Early March 2022: Anna Lahdyuk, her husband Vasyl and their then ten-month-old son of the same name live on the ninth floor of a high-rise building in a residential area in the western Ukrainian city of Lviv. It’s war. The Russians have fired rockets at the former Lemberg several times, and there are constant bomb alarms. The young family and Labrador Bailey then have to rush nine floors down into the shelter, often several times a day, with the mother in her arms. On March 12, low-flying military planes cross the city. Anna and her husband have no way of knowing that Polish planes are picking up refugees. They’re just afraid: “We thought it was time to start. That’s when we realized we couldn’t stay here,” says the 34-year-old. “My husband said he wanted to stay and defend the country, I should flee to friends in Germany with Vasyl.”
With a suitcase, rucksack and buggy, it’s a little later to the Hungarian border, 300 kilometers away. There the young family separates. Anna and her baby are picked up by friends from Germering. The Ukrainians who have lived in Bavaria for a long time “always told us that we could come”. Her husband Vasyl reports for military training, which he will soon complete. Anna and the little one are initially accommodated in Germering. Today the two live in an apartment rented by the municipality of Planegg , two of around 200 Ukrainian refugees in Planegg and Martinsried alone. Anna works part-time at City Hall. As a “carer” she continues the job of the former Planegger chamberlain Peter Vogel and helps her compatriots in all possible areas, especially when looking for an apartment.
The young woman is ideally suited for this. She speaks German and is getting better at it every day. She is lively, eloquent and always has a friendly smile on her face. For many refugees – almost exclusively women and mothers with children – Anna Lahdyuk is not only a point of contact, but often also something like a therapist. She studied, she is a geomorphologist. After her studies, she worked as a tour guide for twelve years and often went on cultural trips in Germany and in many European countries. It goes without saying that she sees herself as a European. She speaks English, a little French, German and Italian. She says that she was kindly received by her friends and the area. She soon found more friends. At first she couldn’t find a place for her little one, for herself it was always clear that she wanted to work.

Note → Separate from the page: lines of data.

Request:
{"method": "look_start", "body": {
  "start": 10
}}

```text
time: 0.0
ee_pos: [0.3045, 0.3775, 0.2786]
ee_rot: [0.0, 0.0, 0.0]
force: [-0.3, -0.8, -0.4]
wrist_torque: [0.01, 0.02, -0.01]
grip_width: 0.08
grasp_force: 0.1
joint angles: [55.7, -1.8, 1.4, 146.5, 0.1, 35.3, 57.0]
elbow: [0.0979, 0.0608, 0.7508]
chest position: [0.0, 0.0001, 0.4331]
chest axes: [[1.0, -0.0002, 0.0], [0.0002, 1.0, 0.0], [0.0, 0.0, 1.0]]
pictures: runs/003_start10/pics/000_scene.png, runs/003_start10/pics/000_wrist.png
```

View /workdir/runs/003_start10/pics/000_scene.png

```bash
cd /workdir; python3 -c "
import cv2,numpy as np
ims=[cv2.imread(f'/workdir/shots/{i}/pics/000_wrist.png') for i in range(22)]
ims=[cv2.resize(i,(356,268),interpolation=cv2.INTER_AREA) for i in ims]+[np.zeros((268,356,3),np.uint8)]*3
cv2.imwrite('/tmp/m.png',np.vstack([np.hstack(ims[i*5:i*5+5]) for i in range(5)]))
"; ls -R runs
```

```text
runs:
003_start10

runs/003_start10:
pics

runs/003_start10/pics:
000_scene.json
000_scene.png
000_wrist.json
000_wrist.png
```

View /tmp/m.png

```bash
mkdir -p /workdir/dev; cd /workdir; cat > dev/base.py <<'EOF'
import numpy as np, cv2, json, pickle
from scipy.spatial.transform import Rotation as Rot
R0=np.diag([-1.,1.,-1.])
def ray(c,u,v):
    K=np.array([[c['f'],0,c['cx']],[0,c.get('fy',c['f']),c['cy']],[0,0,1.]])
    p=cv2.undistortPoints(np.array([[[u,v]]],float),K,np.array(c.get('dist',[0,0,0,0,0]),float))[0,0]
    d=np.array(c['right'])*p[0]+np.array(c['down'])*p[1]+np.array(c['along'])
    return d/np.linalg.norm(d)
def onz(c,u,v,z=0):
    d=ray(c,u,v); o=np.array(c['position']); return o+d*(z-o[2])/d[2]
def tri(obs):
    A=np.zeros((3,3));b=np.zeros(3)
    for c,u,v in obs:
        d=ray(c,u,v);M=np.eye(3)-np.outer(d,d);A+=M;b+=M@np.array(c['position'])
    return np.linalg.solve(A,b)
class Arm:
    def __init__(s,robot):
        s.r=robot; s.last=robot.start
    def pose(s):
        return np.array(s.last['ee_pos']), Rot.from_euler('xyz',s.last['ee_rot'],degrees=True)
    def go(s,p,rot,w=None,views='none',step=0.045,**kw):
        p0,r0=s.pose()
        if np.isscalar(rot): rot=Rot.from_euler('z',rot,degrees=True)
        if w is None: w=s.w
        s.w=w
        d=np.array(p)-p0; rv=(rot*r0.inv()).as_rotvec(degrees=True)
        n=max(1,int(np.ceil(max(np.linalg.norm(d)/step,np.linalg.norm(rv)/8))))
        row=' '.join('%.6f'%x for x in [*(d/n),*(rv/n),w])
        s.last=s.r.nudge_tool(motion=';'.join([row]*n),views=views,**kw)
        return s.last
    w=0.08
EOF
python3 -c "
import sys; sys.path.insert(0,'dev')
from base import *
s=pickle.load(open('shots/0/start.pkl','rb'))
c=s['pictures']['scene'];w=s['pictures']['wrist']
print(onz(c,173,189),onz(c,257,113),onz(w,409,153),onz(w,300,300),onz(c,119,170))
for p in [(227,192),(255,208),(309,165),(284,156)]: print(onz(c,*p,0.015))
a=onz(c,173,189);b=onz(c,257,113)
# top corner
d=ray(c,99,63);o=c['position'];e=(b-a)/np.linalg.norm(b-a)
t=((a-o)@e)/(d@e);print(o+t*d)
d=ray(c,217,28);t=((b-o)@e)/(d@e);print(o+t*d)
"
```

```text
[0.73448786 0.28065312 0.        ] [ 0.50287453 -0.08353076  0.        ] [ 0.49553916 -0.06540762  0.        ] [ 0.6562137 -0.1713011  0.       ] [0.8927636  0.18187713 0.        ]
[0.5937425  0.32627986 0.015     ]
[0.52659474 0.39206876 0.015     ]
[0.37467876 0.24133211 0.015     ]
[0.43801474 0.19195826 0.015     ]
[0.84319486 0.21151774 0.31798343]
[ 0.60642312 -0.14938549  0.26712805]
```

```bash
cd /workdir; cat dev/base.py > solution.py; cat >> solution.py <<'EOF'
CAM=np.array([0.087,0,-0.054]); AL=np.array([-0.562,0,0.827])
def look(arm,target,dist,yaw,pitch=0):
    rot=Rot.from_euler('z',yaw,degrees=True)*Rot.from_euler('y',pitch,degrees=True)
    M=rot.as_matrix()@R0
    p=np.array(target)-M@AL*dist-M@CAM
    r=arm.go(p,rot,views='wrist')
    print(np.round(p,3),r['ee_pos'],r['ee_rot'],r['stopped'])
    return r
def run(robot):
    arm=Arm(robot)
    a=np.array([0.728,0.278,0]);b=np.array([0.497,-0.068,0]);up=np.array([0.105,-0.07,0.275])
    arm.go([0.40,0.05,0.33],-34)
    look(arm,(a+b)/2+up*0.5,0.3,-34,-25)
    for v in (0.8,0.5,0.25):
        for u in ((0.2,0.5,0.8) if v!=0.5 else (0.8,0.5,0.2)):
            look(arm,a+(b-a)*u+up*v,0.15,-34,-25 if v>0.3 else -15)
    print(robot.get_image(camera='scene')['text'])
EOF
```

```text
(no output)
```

Twelve job interviews in a short time
After a few weeks, Lahdyuk started applying, she moved to Graefelfing with a German family for a few weeks. She sent dozens of applications to hotels, to the town halls in the area, and also to Planegg. She conducted twelve job interviews in a short space of time and immediately liked Planegg: “The Würm flows here. I knew about the Würm Ice Age from my studies.” Your conversation with the personnel administration in the town hall was well received, the previous caretaker Peter Vogel is just retiring, Anna came at the right time. She found a childcare place for her son, “that was the most important thing to me”. And she threw herself into the work, got her own room in the town hall and was technically well equipped. Help comes from all over the town hall, Planegg’s press officer Kiki Xander stands by the young woman’s side.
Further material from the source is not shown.